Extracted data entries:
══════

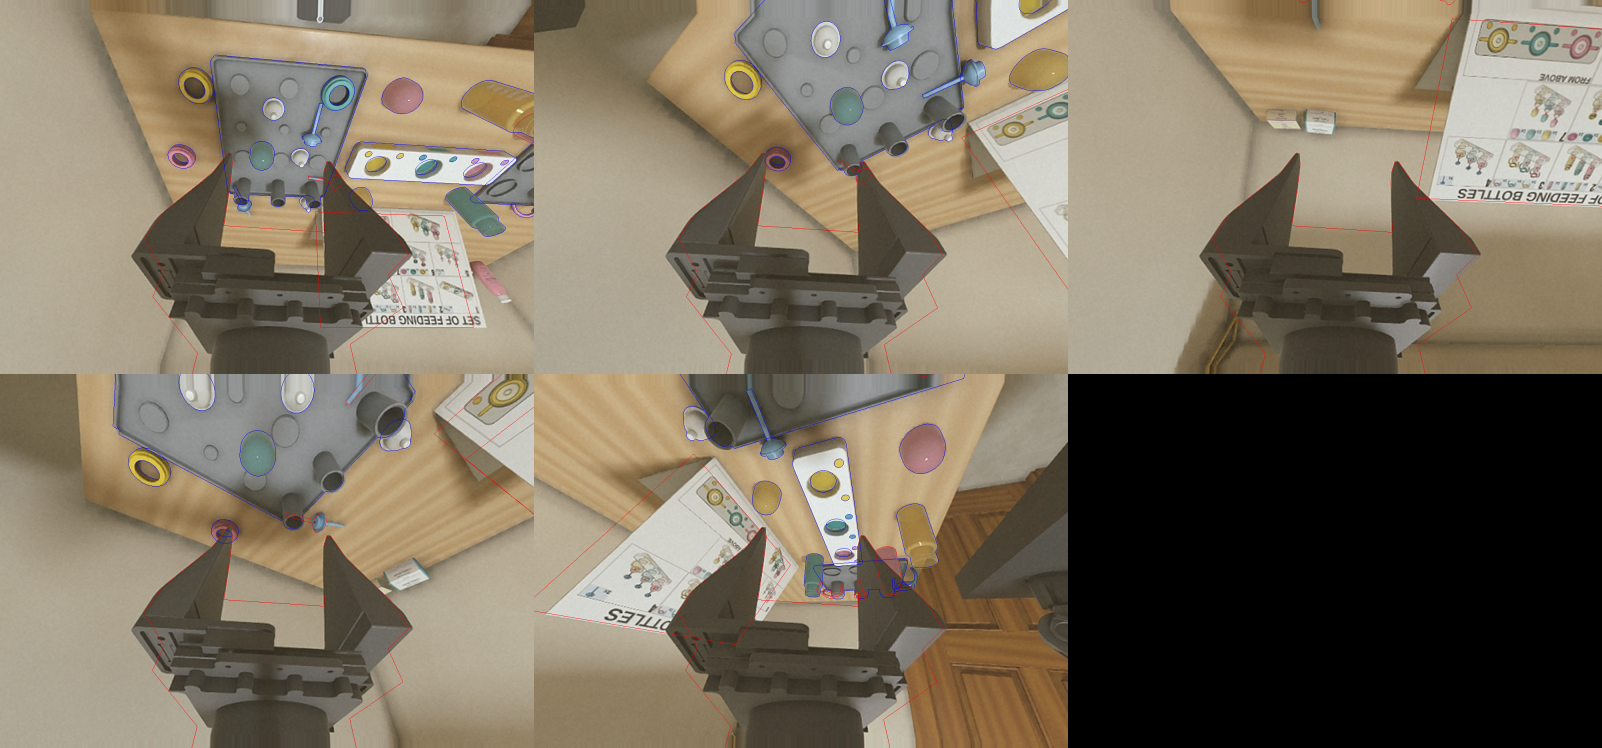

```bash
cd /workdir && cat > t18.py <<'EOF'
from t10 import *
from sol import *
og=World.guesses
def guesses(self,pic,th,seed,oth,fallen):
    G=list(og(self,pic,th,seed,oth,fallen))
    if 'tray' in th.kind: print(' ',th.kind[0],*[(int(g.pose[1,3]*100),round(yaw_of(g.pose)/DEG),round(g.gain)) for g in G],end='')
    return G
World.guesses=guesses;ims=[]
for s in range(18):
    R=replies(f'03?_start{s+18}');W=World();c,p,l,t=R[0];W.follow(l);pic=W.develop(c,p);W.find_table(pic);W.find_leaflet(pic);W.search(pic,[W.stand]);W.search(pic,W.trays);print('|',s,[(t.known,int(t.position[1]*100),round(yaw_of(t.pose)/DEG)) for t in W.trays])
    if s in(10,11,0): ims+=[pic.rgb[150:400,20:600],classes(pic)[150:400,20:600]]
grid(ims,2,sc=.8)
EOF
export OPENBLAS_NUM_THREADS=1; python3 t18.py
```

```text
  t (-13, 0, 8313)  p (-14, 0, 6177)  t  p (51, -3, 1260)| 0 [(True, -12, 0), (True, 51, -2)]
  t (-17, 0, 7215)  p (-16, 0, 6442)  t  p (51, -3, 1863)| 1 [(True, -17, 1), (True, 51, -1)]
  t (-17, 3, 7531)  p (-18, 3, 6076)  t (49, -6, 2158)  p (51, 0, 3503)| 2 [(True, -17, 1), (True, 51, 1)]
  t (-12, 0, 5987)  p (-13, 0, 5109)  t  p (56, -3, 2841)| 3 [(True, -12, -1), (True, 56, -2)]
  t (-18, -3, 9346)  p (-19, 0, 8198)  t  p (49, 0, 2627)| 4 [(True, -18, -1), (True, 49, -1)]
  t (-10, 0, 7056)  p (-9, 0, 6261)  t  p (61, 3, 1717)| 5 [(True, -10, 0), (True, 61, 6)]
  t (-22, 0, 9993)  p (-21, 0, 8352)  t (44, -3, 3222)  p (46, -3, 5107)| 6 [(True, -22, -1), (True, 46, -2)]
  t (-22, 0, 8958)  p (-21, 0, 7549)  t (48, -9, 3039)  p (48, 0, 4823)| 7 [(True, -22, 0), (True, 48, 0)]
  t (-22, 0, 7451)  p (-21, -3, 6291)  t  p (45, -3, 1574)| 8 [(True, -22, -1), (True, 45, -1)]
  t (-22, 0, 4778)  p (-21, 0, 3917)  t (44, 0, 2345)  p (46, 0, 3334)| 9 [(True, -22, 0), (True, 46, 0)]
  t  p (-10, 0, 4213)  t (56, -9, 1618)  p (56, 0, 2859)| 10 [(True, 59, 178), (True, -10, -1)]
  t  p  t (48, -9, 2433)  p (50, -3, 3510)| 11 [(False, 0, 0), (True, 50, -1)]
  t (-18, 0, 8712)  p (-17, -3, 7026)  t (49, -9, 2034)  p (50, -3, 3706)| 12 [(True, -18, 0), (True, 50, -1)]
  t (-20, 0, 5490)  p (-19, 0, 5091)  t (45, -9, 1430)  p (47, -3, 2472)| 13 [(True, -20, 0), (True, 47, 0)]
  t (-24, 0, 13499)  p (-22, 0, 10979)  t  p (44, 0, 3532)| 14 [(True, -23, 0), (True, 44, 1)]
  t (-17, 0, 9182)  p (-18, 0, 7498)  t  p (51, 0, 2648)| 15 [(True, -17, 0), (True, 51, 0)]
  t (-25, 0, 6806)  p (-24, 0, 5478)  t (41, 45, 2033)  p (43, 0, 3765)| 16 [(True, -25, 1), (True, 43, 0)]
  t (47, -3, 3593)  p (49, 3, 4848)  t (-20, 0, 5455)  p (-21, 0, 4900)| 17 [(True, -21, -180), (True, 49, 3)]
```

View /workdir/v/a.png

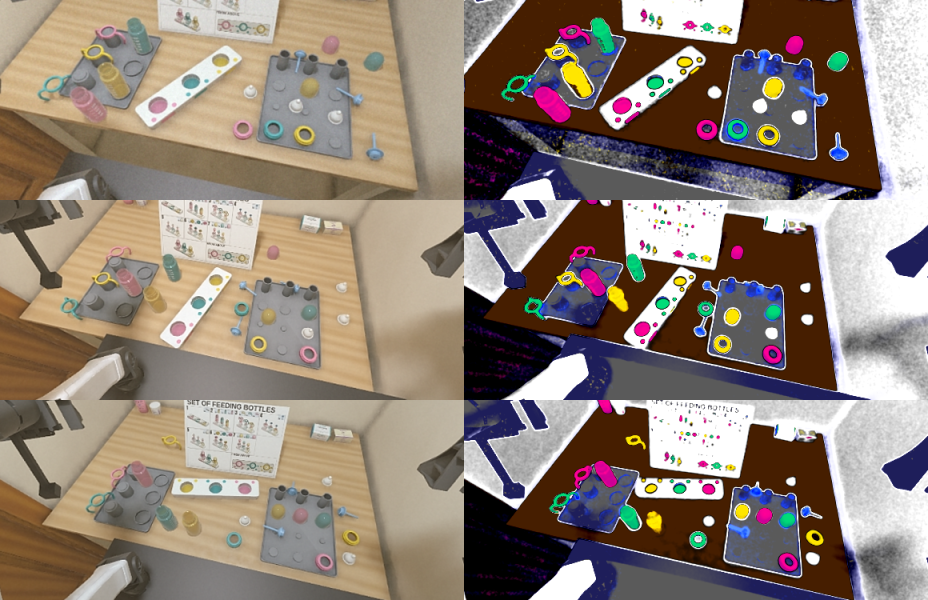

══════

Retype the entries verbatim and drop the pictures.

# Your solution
```bash
cd /workdir && cat > t18.py <<'EOF'
from t10 import *
from sol import *
og=World.guesses
def guesses(self,pic,th,seed,oth,fallen):
    G=list(og(self,pic,th,seed,oth,fallen))
    if 'tray' in th.kind: print(' ',th.kind[0],*[(int(g.pose[1,3]*100),round(yaw_of(g.pose)/DEG),round(g.gain)) for g in G],end='')
    return G
World.guesses=guesses;ims=[]
for s in range(18):
    R=replies(f'03?_start{s+18}');W=World();c,p,l,t=R[0];W.follow(l);pic=W.develop(c,p);W.find_table(pic);W.find_leaflet(pic);W.search(pic,[W.stand]);W.search(pic,W.trays);print('|',s,[(t.known,int(t.position[1]*100),round(yaw_of(t.pose)/DEG)) for t in W.trays])
    if s in(10,11,0): ims+=[pic.rgb[150:400,20:600],classes(pic)[150:400,20:600]]
grid(ims,2,sc=.8)
EOF
export OPENBLAS_NUM_THREADS=1; python3 t18.py
```

```text
  t (-13, 0, 8313)  p (-14, 0, 6177)  t  p (51, -3, 1260)| 0 [(True, -12, 0), (True, 51, -2)]
  t (-17, 0, 7215)  p (-16, 0, 6442)  t  p (51, -3, 1863)| 1 [(True, -17, 1), (True, 51, -1)]
  t (-17, 3, 7531)  p (-18, 3, 6076)  t (49, -6, 2158)  p (51, 0, 3503)| 2 [(True, -17, 1), (True, 51, 1)]
  t (-12, 0, 5987)  p (-13, 0, 5109)  t  p (56, -3, 2841)| 3 [(True, -12, -1), (True, 56, -2)]
  t (-18, -3, 9346)  p (-19, 0, 8198)  t  p (49, 0, 2627)| 4 [(True, -18, -1), (True, 49, -1)]
  t (-10, 0, 7056)  p (-9, 0, 6261)  t  p (61, 3, 1717)| 5 [(True, -10, 0), (True, 61, 6)]
  t (-22, 0, 9993)  p (-21, 0, 8352)  t (44, -3, 3222)  p (46, -3, 5107)| 6 [(True, -22, -1), (True, 46, -2)]
  t (-22, 0, 8958)  p (-21, 0, 7549)  t (48, -9, 3039)  p (48, 0, 4823)| 7 [(True, -22, 0), (True, 48, 0)]
  t (-22, 0, 7451)  p (-21, -3, 6291)  t  p (45, -3, 1574)| 8 [(True, -22, -1), (True, 45, -1)]
  t (-22, 0, 4778)  p (-21, 0, 3917)  t (44, 0, 2345)  p (46, 0, 3334)| 9 [(True, -22, 0), (True, 46, 0)]
  t  p (-10, 0, 4213)  t (56, -9, 1618)  p (56, 0, 2859)| 10 [(True, 59, 178), (True, -10, -1)]
  t  p  t (48, -9, 2433)  p (50, -3, 3510)| 11 [(False, 0, 0), (True, 50, -1)]
  t (-18, 0, 8712)  p (-17, -3, 7026)  t (49, -9, 2034)  p (50, -3, 3706)| 12 [(True, -18, 0), (True, 50, -1)]
  t (-20, 0, 5490)  p (-19, 0, 5091)  t (45, -9, 1430)  p (47, -3, 2472)| 13 [(True, -20, 0), (True, 47, 0)]
  t (-24, 0, 13499)  p (-22, 0, 10979)  t  p (44, 0, 3532)| 14 [(True, -23, 0), (True, 44, 1)]
  t (-17, 0, 9182)  p (-18, 0, 7498)  t  p (51, 0, 2648)| 15 [(True, -17, 0), (True, 51, 0)]
  t (-25, 0, 6806)  p (-24, 0, 5478)  t (41, 45, 2033)  p (43, 0, 3765)| 16 [(True, -25, 1), (True, 43, 0)]
  t (47, -3, 3593)  p (49, 3, 4848)  t (-20, 0, 5455)  p (-21, 0, 4900)| 17 [(True, -21, -180), (True, 49, 3)]
```

View /workdir/v/a.png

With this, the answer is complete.